Kurz vor wichtigen Wahlterminen schien sich Mitterrand jedoch plötzlich an die alte Forderung zu erinnern - natürlich mit Kalkül: Die unpopuläre Forderung sollte Le Pen stärken. Dessen Aufstieg, so kalkulierte Mitterrand, spalte die konservative Rechte und halte sie auf Dauer von der Regierung fern. Nach den Wahlen freilich wurde die Forderung erneut vergessen.

Die Zeiten haben sich geändert: Die extreme Rechte ist seit einem Jahr gespalten und als politische Kraft, erstmals seit 15 Jahren, deutlich geschwächt. Die öffentliche Meinung hat sich in der »Ausländerpolitik« spürbar entspannt.
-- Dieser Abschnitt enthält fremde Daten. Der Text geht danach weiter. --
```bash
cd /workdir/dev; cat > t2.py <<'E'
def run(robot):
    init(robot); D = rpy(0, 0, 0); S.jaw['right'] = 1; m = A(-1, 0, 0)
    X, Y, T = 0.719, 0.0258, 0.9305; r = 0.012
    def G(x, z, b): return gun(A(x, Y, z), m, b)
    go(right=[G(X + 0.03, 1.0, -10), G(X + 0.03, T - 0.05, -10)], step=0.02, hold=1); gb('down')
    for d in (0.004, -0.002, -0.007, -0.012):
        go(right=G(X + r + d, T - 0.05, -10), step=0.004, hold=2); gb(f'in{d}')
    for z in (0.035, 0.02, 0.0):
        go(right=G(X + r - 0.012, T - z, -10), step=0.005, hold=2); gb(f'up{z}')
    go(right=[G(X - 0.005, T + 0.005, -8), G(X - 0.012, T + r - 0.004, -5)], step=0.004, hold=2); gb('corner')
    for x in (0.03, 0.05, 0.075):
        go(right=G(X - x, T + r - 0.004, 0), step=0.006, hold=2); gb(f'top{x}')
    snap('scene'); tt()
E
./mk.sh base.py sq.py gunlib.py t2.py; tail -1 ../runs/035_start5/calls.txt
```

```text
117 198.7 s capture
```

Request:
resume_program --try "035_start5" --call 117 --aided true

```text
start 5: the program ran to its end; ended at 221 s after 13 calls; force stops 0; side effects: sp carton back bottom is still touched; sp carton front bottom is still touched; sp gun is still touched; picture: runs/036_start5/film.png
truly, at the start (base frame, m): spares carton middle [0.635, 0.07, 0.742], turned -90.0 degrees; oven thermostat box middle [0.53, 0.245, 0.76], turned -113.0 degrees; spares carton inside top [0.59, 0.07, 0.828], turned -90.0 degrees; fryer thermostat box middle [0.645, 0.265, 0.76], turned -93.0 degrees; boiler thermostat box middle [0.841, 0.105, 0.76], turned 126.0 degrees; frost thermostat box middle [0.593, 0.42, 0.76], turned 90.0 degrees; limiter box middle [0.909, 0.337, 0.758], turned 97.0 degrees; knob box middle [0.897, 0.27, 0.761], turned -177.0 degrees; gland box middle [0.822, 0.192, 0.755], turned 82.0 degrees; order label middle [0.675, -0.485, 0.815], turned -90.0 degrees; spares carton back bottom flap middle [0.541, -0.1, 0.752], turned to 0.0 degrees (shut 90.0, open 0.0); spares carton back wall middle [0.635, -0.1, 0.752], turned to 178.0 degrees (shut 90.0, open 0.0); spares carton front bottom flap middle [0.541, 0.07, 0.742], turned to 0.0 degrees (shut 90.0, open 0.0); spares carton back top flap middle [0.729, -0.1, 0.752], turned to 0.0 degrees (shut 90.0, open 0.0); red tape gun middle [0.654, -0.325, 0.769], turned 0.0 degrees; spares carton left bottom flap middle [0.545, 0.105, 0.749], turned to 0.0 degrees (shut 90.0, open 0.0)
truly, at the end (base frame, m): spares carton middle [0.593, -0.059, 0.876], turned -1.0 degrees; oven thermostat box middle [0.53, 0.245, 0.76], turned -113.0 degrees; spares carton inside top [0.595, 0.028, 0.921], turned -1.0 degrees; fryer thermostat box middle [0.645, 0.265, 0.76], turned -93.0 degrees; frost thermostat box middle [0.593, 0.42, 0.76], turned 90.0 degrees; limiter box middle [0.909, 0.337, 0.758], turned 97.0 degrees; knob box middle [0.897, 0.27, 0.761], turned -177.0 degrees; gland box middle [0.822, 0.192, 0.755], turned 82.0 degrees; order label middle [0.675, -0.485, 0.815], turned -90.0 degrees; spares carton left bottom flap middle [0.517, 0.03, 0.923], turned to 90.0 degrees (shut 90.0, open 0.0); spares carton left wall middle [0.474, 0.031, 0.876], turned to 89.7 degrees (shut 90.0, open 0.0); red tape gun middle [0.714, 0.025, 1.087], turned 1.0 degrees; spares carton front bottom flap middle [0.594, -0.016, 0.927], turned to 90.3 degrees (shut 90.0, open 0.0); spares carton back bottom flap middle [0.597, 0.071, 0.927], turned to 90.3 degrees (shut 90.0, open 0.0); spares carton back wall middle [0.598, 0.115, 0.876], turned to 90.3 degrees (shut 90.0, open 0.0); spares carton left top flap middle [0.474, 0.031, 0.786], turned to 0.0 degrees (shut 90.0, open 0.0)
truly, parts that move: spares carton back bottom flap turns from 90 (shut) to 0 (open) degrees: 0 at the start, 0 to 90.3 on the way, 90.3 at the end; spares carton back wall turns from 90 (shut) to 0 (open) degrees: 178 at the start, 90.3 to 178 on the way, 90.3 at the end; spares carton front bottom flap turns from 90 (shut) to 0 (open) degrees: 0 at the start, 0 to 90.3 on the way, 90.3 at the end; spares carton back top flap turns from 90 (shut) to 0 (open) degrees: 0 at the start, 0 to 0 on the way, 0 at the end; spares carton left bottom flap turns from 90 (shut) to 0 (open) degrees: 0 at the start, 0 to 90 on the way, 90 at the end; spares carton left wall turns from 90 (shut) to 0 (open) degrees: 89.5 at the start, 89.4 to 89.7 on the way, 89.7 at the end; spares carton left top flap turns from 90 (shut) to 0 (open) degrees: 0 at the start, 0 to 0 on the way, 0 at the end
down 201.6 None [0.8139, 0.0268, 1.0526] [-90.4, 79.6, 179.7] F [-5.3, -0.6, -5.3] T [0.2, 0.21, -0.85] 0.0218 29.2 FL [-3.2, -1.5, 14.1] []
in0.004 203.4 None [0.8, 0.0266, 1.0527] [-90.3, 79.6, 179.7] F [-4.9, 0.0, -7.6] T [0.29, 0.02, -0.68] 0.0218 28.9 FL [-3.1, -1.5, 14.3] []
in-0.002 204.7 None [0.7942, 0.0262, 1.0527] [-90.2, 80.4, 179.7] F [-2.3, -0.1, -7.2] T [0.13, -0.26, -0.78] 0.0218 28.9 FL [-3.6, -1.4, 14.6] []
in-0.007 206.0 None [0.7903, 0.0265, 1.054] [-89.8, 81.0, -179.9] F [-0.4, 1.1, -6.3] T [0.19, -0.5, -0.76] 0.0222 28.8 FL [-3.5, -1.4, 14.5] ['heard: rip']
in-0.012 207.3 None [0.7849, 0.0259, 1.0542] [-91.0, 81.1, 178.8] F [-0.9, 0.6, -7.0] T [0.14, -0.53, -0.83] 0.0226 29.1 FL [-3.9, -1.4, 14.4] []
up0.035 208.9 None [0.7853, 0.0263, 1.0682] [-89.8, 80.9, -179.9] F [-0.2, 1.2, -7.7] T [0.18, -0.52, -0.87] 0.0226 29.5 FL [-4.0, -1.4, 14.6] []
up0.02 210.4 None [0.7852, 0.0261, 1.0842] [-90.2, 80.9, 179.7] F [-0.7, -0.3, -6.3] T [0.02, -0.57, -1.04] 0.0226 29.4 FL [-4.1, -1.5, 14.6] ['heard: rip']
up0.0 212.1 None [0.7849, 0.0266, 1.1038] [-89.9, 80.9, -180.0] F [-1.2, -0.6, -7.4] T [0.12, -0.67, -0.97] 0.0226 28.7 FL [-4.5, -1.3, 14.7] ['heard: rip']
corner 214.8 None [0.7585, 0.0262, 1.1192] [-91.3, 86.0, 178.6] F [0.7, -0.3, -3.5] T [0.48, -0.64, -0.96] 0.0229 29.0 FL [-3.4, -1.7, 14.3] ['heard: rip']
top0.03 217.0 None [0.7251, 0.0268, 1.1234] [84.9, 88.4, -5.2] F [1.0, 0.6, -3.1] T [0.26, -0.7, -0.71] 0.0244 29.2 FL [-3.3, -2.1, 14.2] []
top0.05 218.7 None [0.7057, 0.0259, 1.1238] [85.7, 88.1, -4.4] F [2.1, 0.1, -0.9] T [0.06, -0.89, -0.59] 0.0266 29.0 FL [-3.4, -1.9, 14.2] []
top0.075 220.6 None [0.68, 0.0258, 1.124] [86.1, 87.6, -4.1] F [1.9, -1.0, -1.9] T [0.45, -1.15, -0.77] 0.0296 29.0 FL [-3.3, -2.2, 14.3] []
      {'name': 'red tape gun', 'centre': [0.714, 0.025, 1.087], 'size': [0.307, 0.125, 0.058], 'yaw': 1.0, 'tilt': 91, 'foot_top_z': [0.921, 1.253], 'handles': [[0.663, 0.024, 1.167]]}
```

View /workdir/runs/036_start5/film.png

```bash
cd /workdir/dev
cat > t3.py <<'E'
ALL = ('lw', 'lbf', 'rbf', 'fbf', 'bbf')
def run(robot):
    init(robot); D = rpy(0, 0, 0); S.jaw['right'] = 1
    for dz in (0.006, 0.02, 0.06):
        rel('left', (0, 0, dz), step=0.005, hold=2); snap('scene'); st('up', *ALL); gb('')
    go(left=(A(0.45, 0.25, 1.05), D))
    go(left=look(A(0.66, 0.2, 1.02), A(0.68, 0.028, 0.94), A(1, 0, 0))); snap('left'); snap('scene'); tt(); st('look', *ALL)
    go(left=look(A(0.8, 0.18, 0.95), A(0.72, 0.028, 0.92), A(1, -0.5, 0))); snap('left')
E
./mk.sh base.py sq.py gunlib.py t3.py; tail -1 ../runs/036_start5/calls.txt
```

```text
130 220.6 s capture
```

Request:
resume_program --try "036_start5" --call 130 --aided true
In diesem Jahr verzeichneten die Umfragen erstmals mehr Befürworter (52 Prozent) als Gegner des Wahlrechts für »Ausländer»; bei den Jüngeren stellen die Befürworter mit 73 Prozent sogar eine beachtliche Mehrheit dar. Rückenwind also für die Linken. Vor allem die repressive Haltung von Innenminister Chevènement gegenüber den illegalen Immigranten treibt unterdessen die Befürworter an, sich für die Wahlrechtsforderung einzusetzen: Immerhin 60 Initiativen und Bündnisse sammeln derzeit Unterschriften.

So hatte ein Rundschreiben des Innenministers an seine Untergebenen in den letzten Wochen viel Empörung ausgelöst. In der internen Amtsanweisung, die Ende Oktober durch die Pariser Tageszeitung Libération veröffentlicht wurde, rief er die Präfekten dazu auf, »eine spürbare Steigerung der tatsächlich durchgeführten Entfernungsmaßnahmen während der letzten Monate des laufenden Jahres« herbeizuführen. Um die Zahl der »Entfernungsmaßnahmen«, Ausweisungen also, steigern zu können, fordert er von den Behörden, eine Fingerabdruckkartei aller Personen einzurichten, die - als ausländische Staatsbürger - einen Aufenthaltstitel in Frankreich beantragt haben. Zudem sollten die Behörden systematisch Personenkontrollen an »Orten, wo sich normalerweise Illegale konzentrieren«, durchführen.